«La nostra Autonomia? Teniamocela stretta»

Lo storico Pombeni sul tema del dibattito fra Maroni, Rossi e Kompatscher che si terrà sabato 5 aprile alle 17. «Senza di essa lo Stato pagherebbe di più. Le altre regioni? Non sono in grado»



TRENTO. “Carissima Autonomia” è certo un titolo intrigante per un dibattito che vedrà partecipare, sabato 5 aprile a palazzo Geremia (ore 17), i presidenti delle Province di Trento e Bolzano Ugo Rossi e Arno Kompatscher e il governatore della Lombardia Roberto Maroni. Riflessione a doppio significato, a seconda di come la si pensi (ma non è detto), che sarà condotta dai giornalisti del “Trentino” Luca Petermaier e Chiara Bert. Pane per i denti di Paolo Pombeni, storico di ormai lungo corso e direttore dell’Istituto storico-italo germanico. Che su questi temi va a nozze. E che riassume: «Teniamocela cara questa Autonomia, e rilanciamola, pur in un quadro generale in forte mutamento».

Il primo Statuto è del ’48. Il secondo, con l’autonomia delle due province del ’72, dentro un quadro regionale. Ha ancora una sua validità questo schema?

Per alcuni versi sì, per altri meno. Tra i secondi metterei il problema della difesa dell’etnicità come si poteva immaginare nel secondo dopoguerra. Ormai viviamo in una società multietnica. Non è più solo una questione di rapporti tra italiani e tedeschi. Ci sono tanti stranieri, il confronto è tra più culture. Per quanto, e lo sottolineo, valorizzare la propria cultura sia un aspetto che arricchisce. Insomma, nell’Europa del XXI secolo la tutela della piccola nazionalità ha forse meno importanza.

E tra gli aspetti validi?

Senz’altro il modo di governare. E’ stato un successo perché ha permesso al Trentino, ancor di più dell’alto Adige che già era una provincia ricca, di recuperare gap storici affrancandosi da una condizione di arretratezza. Ancora oggi, in una situazione politica, economica e sociale difficile da governare, l’Autonomia è uno strumento formidabile.

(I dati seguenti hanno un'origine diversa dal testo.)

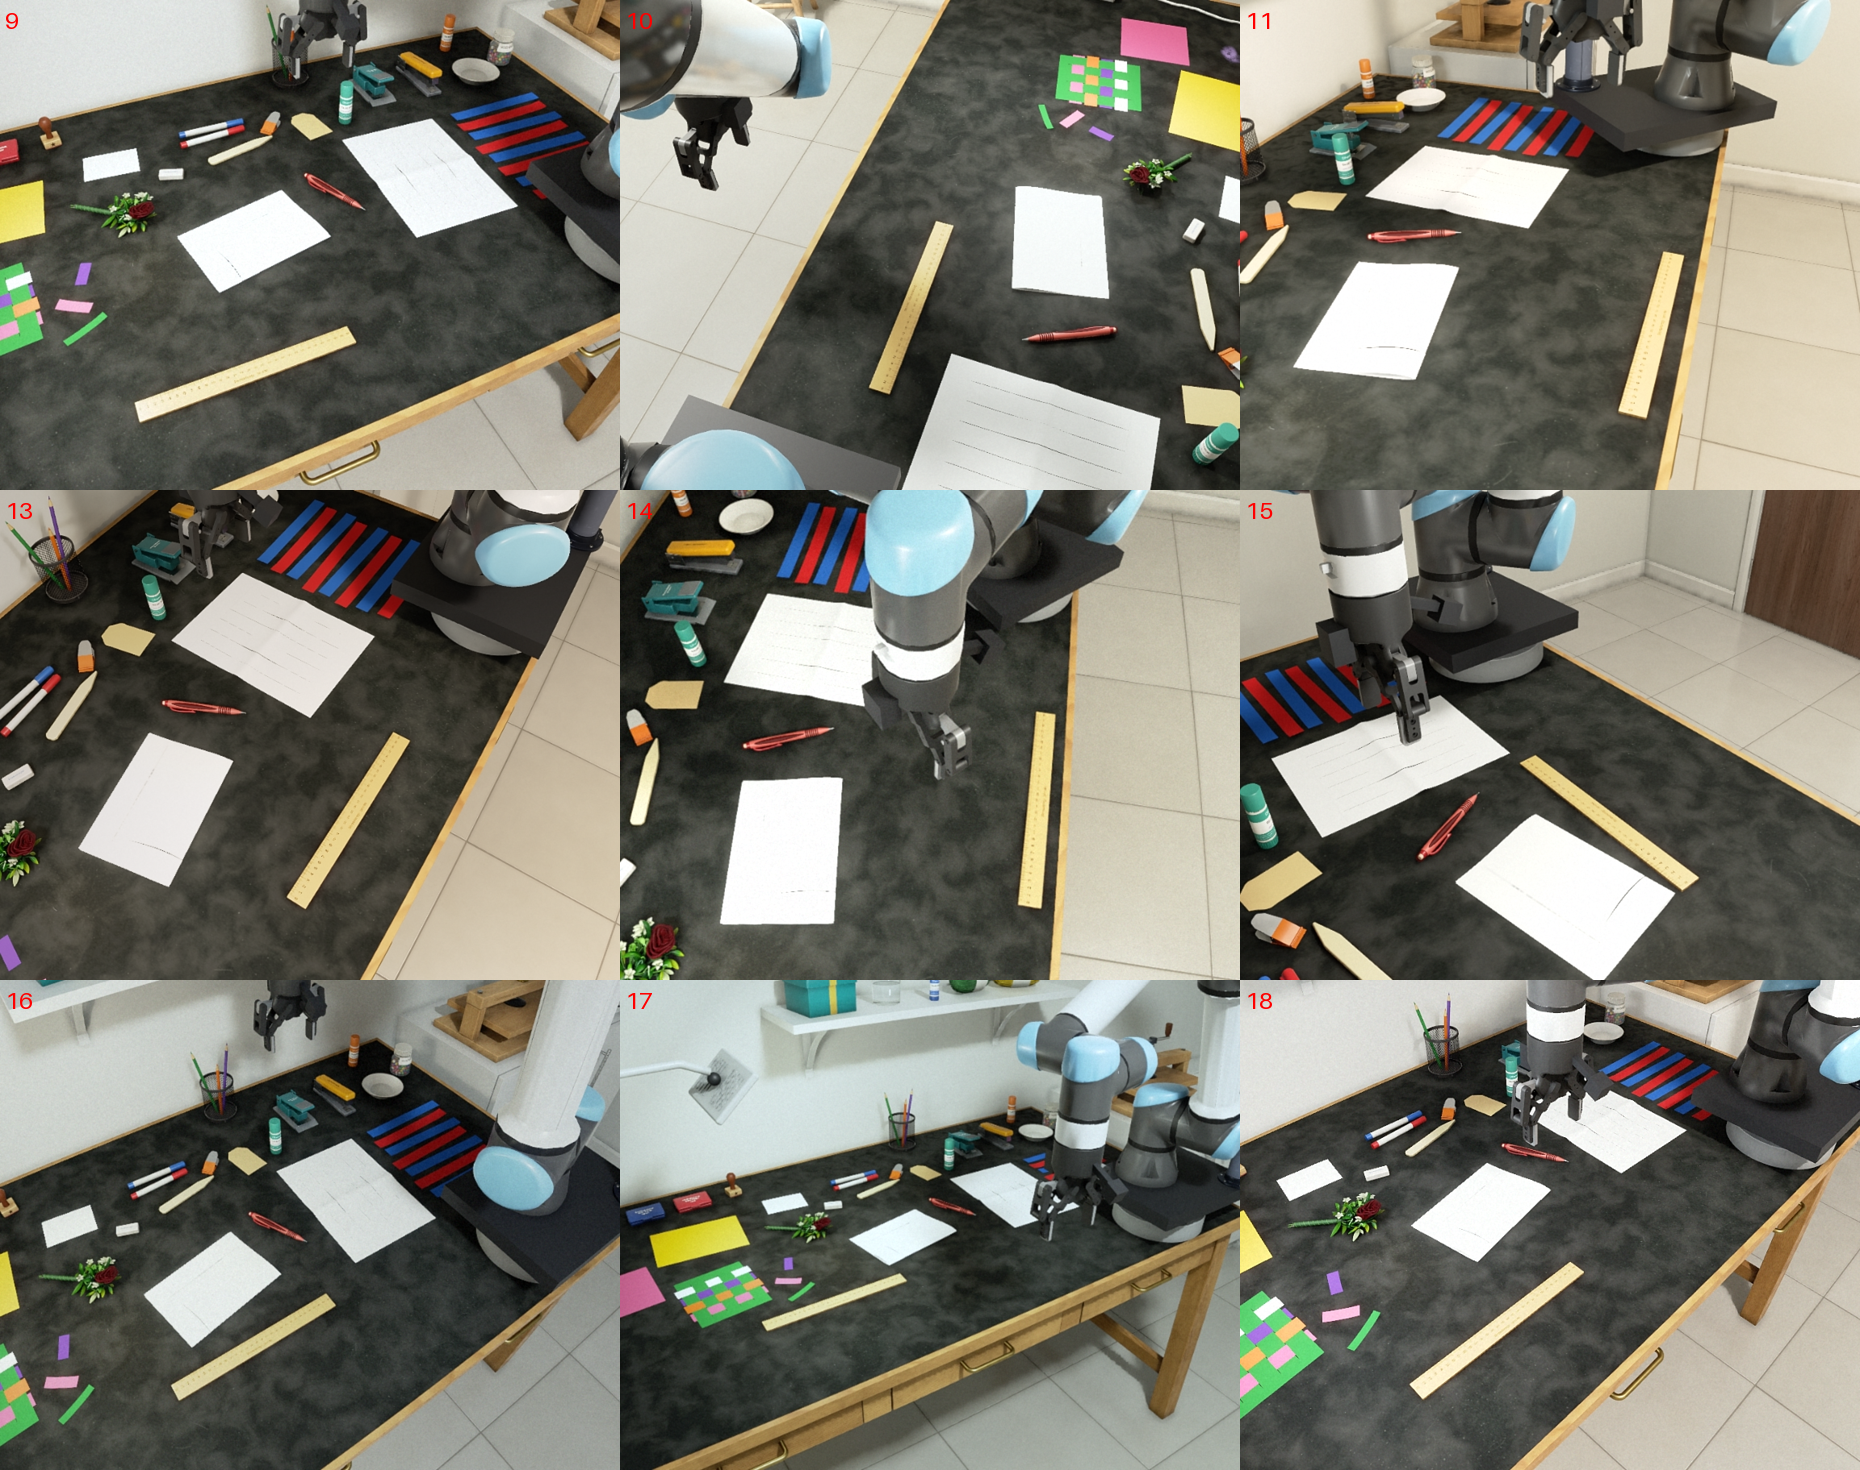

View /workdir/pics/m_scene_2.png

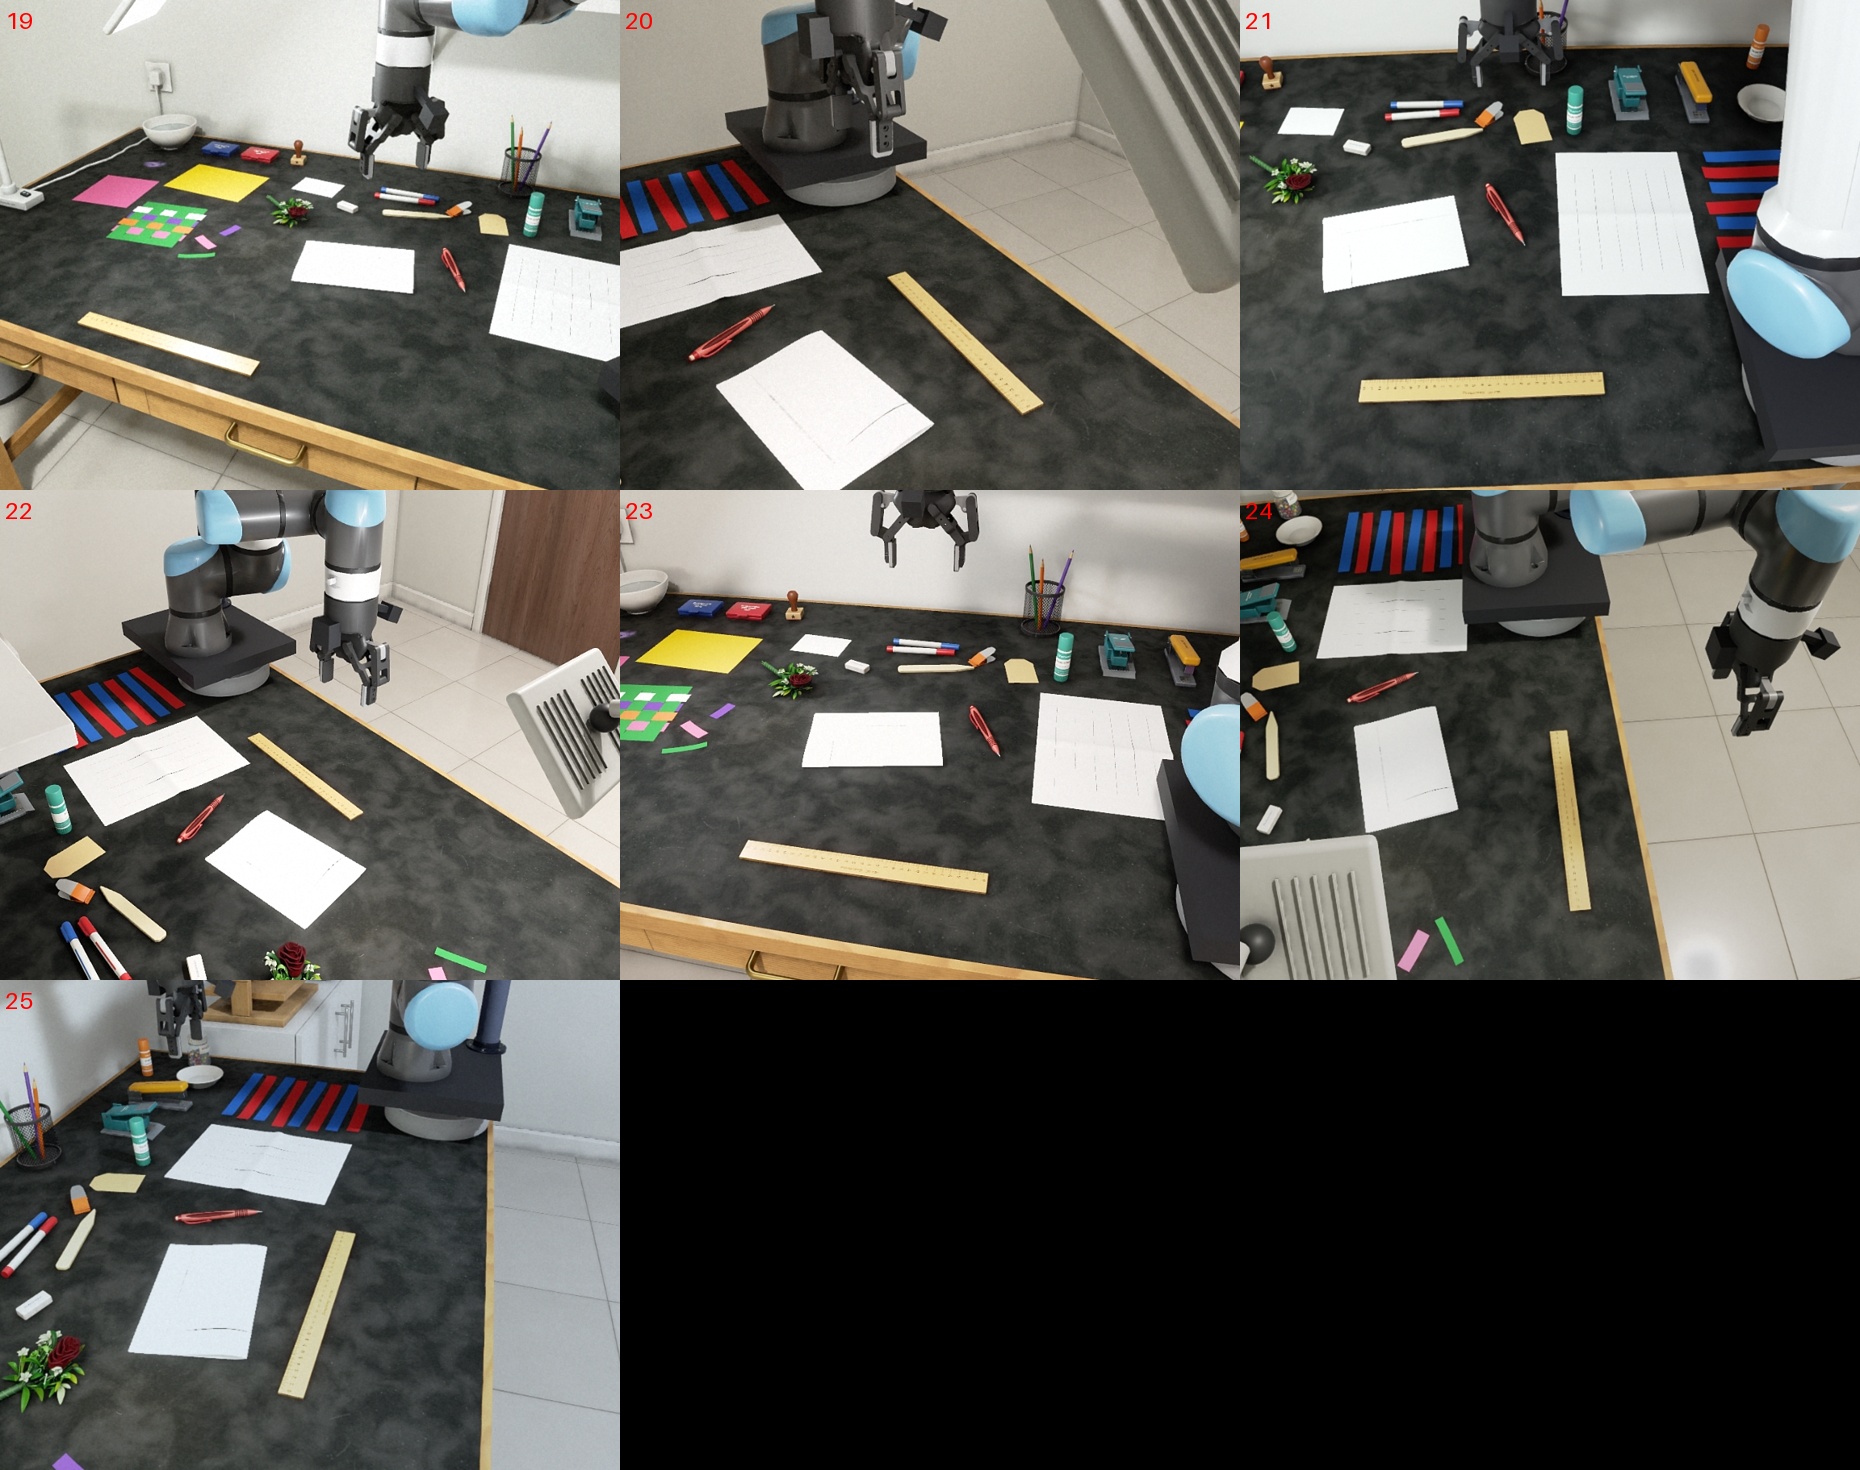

Per tornare al titolo, uno e bino, “Carissima Autonomia”. Da tenerci cara o troppo dispendiosa?

Tutte e due le cose. Teniamocela cara questa Autonomia. A chi la critica dico sempre di fare due conti. Se lo Stato avesse in carico determinate competenze alla fine costerebbero di più rispetto a quanto spendiamo noi per mantenerle. E non intendo solo dal lato economico ma pure in termini di efficienza. Con alcune conseguenze: disaffezione dei cittadini e rifiuto della politica.

Però, l’Autonomia è comunque sotto attacco. Fa gola ad altre regioni?

Certo: c’è una forma di invidia. Però, oggi come oggi, è praticamente impossibile allargare la nostra condizione ad altre regioni anche perché molte di queste non sarebbero in grado di sostenere una situazione come quella trentina.

E perché mai?

Non si inventa dall’oggi al domani. Dipende da molti fattori: da un certo livello di civiltà delle popolazioni interessate, da una classe politica, pur con tutti i suoi limiti, capace di gestire il processo e da un insieme di tradizioni. Il sistema italiano in buona parte non ha queste caratteristiche.

La nostra Autonomia per cosa si giustifica, oggi?

Soprattutto per la sua possibilità di essere dinamica. In un mondo in cui sta cambiando tutto non può essere lo Stato a gestire certi processi. C’è bisogno di laboratori che siano capaci di affrontare trasformazioni epocali. In questo senso, l’Autonomia non dovrebbe essere il privilegio dei trentini ma potrebbe rappresentare l’incubatore di soluzioni per la definizione di modelli validi anche per altre Regioni.

Roma continua a chiedere soldi.

Si dovrà, paradossalmente, pensare a fare anche di più ma con meno soldi. Tutto ciò presuppone un’operazione politica delicata e dolorosa, da gestire attraverso il consenso.

Lo scandalo vitalizi non aiuta.

Direi proprio di no. E’ una cattiva eredità di un momento in cui sembrava potesse essercene ancora per tutti. Ma i nodi sono venuti al pettine.